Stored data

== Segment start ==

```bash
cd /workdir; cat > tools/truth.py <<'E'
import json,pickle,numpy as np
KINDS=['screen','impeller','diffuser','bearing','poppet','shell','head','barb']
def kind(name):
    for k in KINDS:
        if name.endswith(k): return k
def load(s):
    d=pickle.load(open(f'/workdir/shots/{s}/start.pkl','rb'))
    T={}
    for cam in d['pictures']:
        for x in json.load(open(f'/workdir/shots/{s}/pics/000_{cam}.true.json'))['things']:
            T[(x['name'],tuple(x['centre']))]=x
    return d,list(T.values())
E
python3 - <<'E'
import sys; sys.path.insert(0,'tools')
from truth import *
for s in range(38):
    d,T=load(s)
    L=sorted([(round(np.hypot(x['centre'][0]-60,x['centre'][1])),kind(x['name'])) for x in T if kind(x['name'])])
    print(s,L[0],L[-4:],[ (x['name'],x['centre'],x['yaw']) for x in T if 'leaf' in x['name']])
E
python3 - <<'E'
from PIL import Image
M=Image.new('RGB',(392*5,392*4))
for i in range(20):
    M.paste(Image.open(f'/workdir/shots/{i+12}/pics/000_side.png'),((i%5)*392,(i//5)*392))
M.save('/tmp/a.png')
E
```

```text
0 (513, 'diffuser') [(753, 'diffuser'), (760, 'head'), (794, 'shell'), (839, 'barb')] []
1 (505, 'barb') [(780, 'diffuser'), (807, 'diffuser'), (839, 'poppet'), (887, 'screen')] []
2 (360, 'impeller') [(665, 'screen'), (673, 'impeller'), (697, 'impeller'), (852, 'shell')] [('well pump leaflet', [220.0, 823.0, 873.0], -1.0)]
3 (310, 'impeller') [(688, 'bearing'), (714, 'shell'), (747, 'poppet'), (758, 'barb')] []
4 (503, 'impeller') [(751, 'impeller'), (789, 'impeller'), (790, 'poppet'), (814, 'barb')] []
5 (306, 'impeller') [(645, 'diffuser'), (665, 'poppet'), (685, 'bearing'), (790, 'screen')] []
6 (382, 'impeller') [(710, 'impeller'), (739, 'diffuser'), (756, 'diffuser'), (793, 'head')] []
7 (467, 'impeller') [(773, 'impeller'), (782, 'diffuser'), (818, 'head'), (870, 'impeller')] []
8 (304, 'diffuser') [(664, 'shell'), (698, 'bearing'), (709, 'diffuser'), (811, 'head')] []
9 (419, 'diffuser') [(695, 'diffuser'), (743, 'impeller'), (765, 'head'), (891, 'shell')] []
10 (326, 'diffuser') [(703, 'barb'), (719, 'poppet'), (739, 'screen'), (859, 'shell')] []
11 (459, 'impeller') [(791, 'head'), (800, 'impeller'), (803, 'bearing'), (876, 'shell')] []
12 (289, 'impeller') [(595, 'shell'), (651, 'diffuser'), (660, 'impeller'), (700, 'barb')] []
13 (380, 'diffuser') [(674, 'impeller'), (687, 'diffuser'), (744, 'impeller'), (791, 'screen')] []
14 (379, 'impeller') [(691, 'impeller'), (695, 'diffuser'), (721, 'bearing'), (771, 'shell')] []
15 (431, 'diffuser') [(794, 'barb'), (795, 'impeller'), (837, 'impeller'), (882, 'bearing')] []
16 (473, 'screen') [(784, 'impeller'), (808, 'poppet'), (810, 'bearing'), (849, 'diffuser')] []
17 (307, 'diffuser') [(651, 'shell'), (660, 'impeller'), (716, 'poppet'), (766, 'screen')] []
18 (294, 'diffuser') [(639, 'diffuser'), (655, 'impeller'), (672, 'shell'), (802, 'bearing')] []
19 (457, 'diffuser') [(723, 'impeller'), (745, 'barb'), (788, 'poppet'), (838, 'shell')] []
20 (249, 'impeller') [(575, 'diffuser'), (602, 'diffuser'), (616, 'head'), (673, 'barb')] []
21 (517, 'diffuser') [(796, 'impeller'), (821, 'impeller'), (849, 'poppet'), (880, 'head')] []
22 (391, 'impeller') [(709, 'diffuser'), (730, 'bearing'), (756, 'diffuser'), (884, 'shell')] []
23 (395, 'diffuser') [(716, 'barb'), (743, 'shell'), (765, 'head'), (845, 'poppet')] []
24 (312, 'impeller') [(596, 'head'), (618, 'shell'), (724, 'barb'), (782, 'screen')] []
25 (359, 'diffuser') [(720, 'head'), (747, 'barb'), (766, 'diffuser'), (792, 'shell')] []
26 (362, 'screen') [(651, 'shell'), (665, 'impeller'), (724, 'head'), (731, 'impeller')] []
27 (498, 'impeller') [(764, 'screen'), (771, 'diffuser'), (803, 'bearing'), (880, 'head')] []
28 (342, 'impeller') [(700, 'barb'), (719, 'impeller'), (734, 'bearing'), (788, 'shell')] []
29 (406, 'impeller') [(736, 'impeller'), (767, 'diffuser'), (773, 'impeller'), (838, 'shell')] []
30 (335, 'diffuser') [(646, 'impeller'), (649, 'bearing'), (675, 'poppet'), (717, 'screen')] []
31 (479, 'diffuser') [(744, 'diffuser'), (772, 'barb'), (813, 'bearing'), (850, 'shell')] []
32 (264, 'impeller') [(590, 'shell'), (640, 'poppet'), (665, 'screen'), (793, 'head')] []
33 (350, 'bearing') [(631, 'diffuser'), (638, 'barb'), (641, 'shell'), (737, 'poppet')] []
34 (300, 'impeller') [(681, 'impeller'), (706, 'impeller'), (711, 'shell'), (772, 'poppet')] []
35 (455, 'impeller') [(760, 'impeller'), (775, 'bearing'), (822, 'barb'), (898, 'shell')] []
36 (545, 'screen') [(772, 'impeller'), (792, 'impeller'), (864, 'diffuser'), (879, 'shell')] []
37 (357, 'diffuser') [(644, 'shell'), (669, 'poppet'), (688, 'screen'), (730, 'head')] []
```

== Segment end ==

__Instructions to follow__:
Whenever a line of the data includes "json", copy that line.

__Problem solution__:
import json,pickle,numpy as np
        for x in json.load(open(f'/workdir/shots/{s}/pics/000_{cam}.true.json'))['things']:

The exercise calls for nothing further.